#### 3.2

Number and operations. The student applies mathematical process standards to represent and compare whole numbers and understand relationships related to place value. The student is expected to:

(A) compose and decompose numbers up to 100,000 as a sum of so many ten thousands, so many thousands, so many hundreds, so many tens, and so many ones using objects, pictorial models, and numbers, including expanded notation as appropriate;

(B) describe the mathematical relationships found in the base-10 place value system through the hundred thousands place;

(C) represent a number on a number line as being between two consecutive multiples of 10; 100; 1,000; or 10,000 and use words to describe relative size of numbers in order to round whole numbers; and

(D) compare and order whole numbers up to 100,000 and represent comparisons using the symbols >, <, or =.

#### 3.3

Number and operations. The student applies mathematical process standards to represent and explain fractional units.

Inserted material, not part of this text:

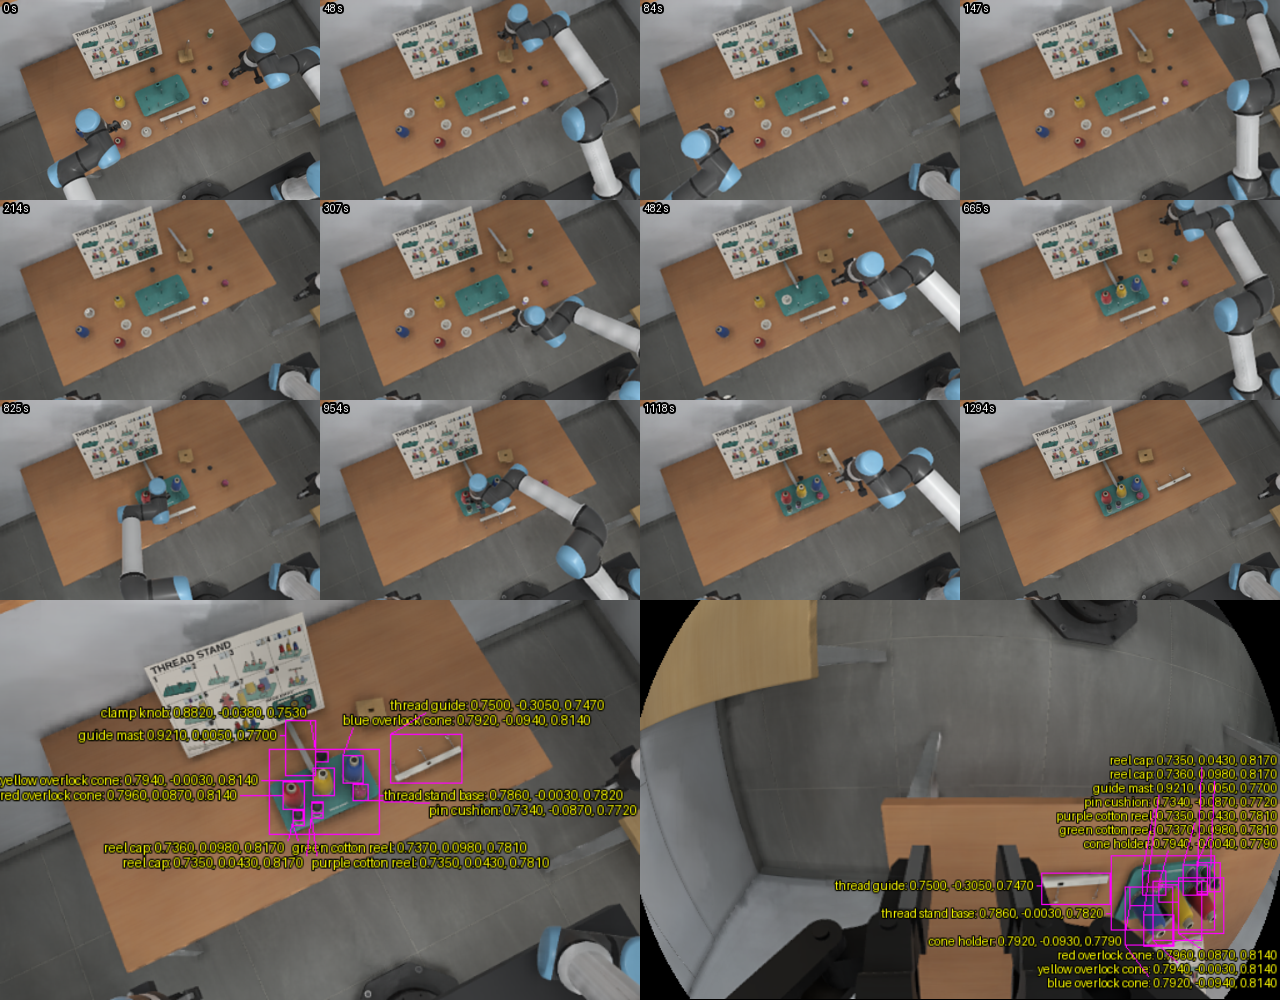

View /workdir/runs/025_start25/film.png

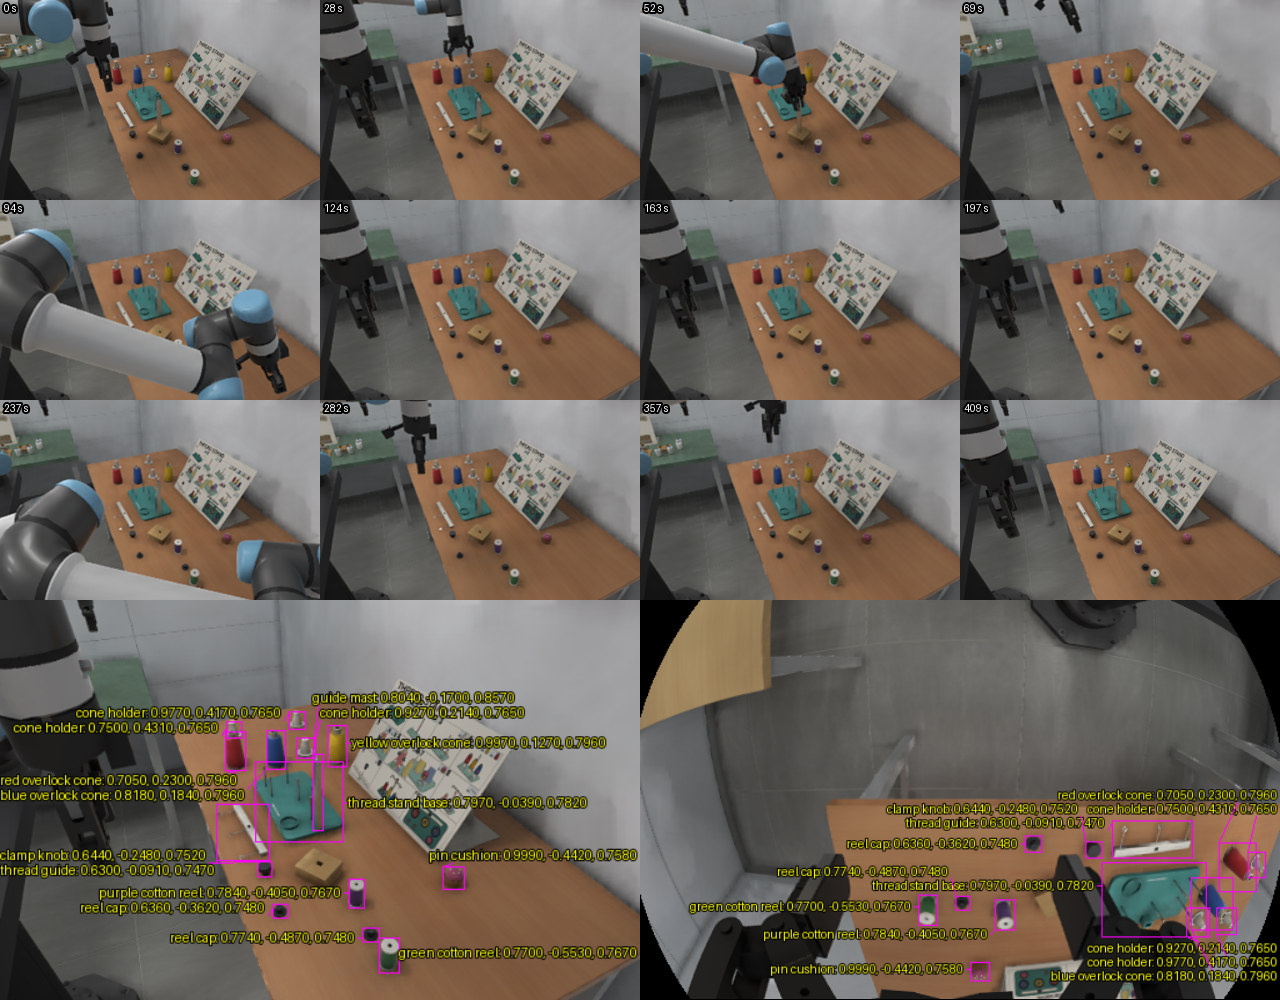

The student is expected to:

(A) represent fractions greater than zero and less than or equal to one with denominators of 2, 3, 4, 6, and 8 using concrete objects and pictorial models, including strip diagrams and number lines;

(B) determine the corresponding fraction greater than zero and less than or equal to one with denominators of 2, 3, 4, 6, and 8 given a specified point on a number line;

(C) explain that the unit fraction 1/b represents the quantity formed by one part of a whole that has been partitioned into b equal parts where b is a non-zero whole number;

(D) compose and decompose a fraction a/b with a numerator greater than zero and less than or equal to b as a sum of parts 1/b;

(E) solve problems involving partitioning an object or a set of objects among two or more recipients using pictorial representations of fractions with denominators of 2, 3, 4, 6, and 8;

(F) represent equivalent fractions with denominators of 2, 3, 4, 6, and 8 using a variety of objects and pictorial models, including number lines;

(G) explain that two fractions are equivalent if and only if they are both represented by the same point on the number line or represent the same portion of a same size whole for an area model; and

(H) compare two fractions having the same numerator or denominator in problems by reasoning about their sizes and justifying the conclusion using symbols, words, objects, and pictorial models.

#### 3.4

Number and operations. The student applies mathematical process standards to develop and use strategies and methods for whole number computations in order to solve problems with efficiency and accuracy. The student is expected to:

(A) solve with fluency one-step and two-step problems involving addition and subtraction within 1,000 using strategies based on place value, properties of operations, and the relationship between addition and subtraction;

(B) round to the nearest 10 or 100 or use compatible numbers to estimate solutions to addition and subtraction problems;

(C) determine the value of a collection of coins and bills;

(D) determine the total number of objects when equally-sized groups of objects are combined or arranged in arrays up to 10 by 10;

(E) represent multiplication facts by using a variety of approaches such as repeated addition, equal-sized groups, arrays, area models, equal jumps on a number line, and skip counting;

(F) recall facts to multiply up to 10 by 10 with automaticity and recall the corresponding division facts;

(G) use strategies and algorithms, including the standard algorithm, to multiply a two-digit number by a one-digit number. Strategies may include mental math, partial products, and the commutative, associative, and distributive properties;

(H) determine the number of objects in each group when a set of objects is partitioned into equal shares or a set of objects is shared equally;

(I) determine if a number is even or odd using divisibility rules;

(J) determine a quotient using the relationship between multiplication and division; and

(K) solve one-step and two-step problems involving multiplication and division within 100 using strategies based on objects; pictorial models, including arrays, area models, and equal groups; properties of operations; or recall of facts.